Stooges History
submitted by SOFA

Curly
died in 1952 of a series of strokes.
Shemp died in 1955 of a heart attack after attending a prizefight.
Larry died in an old folk's home around 1973.
Moe died of old age around 1975, I believe.
Joe Besser died in the early 1990's.
Curly Joe DeRita died just a few years ago. He was in his 90's.
So in all, how many Three Stooges were there? They've all just been named,
unless you want to count Emil Sitka...
(Let's complicate this)The Stooges (they weren't called that then) first
appeared supporting their boss, Ted Healy, in the 1930 film "Soup
to Nuts." There are four comic "stooges" in that film:
Moe, Larry, Shemp, and a fellow who does a sort of silent Harpo-esque
turn, by name of Fred Sanborn. When the boys left Healy for good in 1934,
he hired replacement comics and they were known as Healy's Stooges for
a while. Some of these guys have been reported to have formed a stage
or club act called The Three Stooges, but it didn't last long. The only
memorable name from that gang is Paul "Mousie" Garner.
When Shemp died in 1955, they still owed Columbia four shorts on their
contract. So, a Columbia utility player named Joe Palma - whose face you
have seen in many, many Stooges shorts - was recruited to stand-in for
Shemp. They gave him Shemp's haircut and positioned him to face away from
the camera, and shot new inserts for old shorts (which is what they were
doing right before Shemp died anyway). Thus, Joe Palma was briefly a quasi-stooge.

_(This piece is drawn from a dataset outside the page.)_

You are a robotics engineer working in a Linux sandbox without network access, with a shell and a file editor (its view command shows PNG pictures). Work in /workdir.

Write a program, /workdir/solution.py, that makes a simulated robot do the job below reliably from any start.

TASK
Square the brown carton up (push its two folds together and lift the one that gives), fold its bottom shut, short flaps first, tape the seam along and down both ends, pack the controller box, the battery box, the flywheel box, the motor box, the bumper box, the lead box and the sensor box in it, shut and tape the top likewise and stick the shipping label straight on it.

Before they became "The Three Stooges," Moe, Larry and Shemp
(later Curly) were variously known as "The Racketeers," "The
Southern Gentleman" (ha!), and (after they left Healy) "Howard,
Fine and Howard - Three Lost Souls." And then, yes, there was Emil
Sitka.
Further trivia for fans: The first Stooges short for Columbia, "Woman
Haters," has always been shown as a reissue print, credited to "The
Three Stooges." However, when it was first released in 1934, it wasn't
that way; it was "Woman Haters, a Musical Novelty, with Marjorie
White, Moe Howard, Larry Fine and Jerry Howard."
Mousie Garner later performed with Spike Jones and His City Slickers.
And much later (1994) he appeared in the film Radioland Murders, in which
Michael McKean, Billy Barty, et al. recreated Spike's act.
As far as I know, none of these people ever worked with FZ.